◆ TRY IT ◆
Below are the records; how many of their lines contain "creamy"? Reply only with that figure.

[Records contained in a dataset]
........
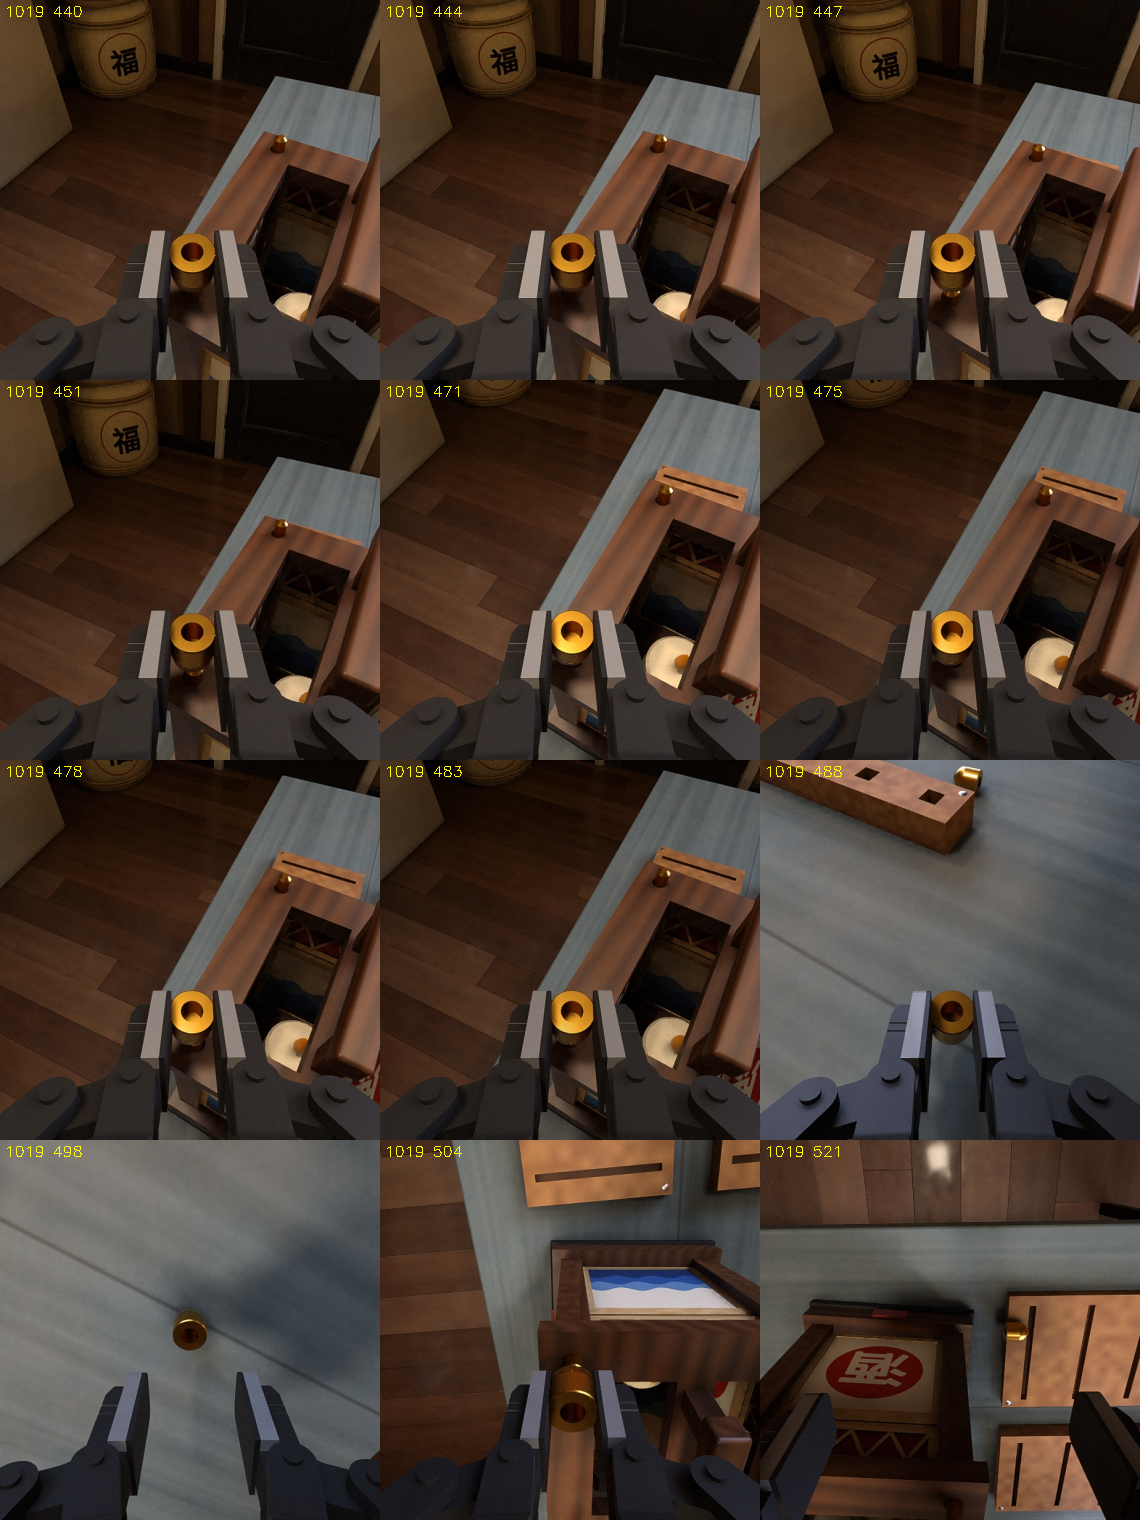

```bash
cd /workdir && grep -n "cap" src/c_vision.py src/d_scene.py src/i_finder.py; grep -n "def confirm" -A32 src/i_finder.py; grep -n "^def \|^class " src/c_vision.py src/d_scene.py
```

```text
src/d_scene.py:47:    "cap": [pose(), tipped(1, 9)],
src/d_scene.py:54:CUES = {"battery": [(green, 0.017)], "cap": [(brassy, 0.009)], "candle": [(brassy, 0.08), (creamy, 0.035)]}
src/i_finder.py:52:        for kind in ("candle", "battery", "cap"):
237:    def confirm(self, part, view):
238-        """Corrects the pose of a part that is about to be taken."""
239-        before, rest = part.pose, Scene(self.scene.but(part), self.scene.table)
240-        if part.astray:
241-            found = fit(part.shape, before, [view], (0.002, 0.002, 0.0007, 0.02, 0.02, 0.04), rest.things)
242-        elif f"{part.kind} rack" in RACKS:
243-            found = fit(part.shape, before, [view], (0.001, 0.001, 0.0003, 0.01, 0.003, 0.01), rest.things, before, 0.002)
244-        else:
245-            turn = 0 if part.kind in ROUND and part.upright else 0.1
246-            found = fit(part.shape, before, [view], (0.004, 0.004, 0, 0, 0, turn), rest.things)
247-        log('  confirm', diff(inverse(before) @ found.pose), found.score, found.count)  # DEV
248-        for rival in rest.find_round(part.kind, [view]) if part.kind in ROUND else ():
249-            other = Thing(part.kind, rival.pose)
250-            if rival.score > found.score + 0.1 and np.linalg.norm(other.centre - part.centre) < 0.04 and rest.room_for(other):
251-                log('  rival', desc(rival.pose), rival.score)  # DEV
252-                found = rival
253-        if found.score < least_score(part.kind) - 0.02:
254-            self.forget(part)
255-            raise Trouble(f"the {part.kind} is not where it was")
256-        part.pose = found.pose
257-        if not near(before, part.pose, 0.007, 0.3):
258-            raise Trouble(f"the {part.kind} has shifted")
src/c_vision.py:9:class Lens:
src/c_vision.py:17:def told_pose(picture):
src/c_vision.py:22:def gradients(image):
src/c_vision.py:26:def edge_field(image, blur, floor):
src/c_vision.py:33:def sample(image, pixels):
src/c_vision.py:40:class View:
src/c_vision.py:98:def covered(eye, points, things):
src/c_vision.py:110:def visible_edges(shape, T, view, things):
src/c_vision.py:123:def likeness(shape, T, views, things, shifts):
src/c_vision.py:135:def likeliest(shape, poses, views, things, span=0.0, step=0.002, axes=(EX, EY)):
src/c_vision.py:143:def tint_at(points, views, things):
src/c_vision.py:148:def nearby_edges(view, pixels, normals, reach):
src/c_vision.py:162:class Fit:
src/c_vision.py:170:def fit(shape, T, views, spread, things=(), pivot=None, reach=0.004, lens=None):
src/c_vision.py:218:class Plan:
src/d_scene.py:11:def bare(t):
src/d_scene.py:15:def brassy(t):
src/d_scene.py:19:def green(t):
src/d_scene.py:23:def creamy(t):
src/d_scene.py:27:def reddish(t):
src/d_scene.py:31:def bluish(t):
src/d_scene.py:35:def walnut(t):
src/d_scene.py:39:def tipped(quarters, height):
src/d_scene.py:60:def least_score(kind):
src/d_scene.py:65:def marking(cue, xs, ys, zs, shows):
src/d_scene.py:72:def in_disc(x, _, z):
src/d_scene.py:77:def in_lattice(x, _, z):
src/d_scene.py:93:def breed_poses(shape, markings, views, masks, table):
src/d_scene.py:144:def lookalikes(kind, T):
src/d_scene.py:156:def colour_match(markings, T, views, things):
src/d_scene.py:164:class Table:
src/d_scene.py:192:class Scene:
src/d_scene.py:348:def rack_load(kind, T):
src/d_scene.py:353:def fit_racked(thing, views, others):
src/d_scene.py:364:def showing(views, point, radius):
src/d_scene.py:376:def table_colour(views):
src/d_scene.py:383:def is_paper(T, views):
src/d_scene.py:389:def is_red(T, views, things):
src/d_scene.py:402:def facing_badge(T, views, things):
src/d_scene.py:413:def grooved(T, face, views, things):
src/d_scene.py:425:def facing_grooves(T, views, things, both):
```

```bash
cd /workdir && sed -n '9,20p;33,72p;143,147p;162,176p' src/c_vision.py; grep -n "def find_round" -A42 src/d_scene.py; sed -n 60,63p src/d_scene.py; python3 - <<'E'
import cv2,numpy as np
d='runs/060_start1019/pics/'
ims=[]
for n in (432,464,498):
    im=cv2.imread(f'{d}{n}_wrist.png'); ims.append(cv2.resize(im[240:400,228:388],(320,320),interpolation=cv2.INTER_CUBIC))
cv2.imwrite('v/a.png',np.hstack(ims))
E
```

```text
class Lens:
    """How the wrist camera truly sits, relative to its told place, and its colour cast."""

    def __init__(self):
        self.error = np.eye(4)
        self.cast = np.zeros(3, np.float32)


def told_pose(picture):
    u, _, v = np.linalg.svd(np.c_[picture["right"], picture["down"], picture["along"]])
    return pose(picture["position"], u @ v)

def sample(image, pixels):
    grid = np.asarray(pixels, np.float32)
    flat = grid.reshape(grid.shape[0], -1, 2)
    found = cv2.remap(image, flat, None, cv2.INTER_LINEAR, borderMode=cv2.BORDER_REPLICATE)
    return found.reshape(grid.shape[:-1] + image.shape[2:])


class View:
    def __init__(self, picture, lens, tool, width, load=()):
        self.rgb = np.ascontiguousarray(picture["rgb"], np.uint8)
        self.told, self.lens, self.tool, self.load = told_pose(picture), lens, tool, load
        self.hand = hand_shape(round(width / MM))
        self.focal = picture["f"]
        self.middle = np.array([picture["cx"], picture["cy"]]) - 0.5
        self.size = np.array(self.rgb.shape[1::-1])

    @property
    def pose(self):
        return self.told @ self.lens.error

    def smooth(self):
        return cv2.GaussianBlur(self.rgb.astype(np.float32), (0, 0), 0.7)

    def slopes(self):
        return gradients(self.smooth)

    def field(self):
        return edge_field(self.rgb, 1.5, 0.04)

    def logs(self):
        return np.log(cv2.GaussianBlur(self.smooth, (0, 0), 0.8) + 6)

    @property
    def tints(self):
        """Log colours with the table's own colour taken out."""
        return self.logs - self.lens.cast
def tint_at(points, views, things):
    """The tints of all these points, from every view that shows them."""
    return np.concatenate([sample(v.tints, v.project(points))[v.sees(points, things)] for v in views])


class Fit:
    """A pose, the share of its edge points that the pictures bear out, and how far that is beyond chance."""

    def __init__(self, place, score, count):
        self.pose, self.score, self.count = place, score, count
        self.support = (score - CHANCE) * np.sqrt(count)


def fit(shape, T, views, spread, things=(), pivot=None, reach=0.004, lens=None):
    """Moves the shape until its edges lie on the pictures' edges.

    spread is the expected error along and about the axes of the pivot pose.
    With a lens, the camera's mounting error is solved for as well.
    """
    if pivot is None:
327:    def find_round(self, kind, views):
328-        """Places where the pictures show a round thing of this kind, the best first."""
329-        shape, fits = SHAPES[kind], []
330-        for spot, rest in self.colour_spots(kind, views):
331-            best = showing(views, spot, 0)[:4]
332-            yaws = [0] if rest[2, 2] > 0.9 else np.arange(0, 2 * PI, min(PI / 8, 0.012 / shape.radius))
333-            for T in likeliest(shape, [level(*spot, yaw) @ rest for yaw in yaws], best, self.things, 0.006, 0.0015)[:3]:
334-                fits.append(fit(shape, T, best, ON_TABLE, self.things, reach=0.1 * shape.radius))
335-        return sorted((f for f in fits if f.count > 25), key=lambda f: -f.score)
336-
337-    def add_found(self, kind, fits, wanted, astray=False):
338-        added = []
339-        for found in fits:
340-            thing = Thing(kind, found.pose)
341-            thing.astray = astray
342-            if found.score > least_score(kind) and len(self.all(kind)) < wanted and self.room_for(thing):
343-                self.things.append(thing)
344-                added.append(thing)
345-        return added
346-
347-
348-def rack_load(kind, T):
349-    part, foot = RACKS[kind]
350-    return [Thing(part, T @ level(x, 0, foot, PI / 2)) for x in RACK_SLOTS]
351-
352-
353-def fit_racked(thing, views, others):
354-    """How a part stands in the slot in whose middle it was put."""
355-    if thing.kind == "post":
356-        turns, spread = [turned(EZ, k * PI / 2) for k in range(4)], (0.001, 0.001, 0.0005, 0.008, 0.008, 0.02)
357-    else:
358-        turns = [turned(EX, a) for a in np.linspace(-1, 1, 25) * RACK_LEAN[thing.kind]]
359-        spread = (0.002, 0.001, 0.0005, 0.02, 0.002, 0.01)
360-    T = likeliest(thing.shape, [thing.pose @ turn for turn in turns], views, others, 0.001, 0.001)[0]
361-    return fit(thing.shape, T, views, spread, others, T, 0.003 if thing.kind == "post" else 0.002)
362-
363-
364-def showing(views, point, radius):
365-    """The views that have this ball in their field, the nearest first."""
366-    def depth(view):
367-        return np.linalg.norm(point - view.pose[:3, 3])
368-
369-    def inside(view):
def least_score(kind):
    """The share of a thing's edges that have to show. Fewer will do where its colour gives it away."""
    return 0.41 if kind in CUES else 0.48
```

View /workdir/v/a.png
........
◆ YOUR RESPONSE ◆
2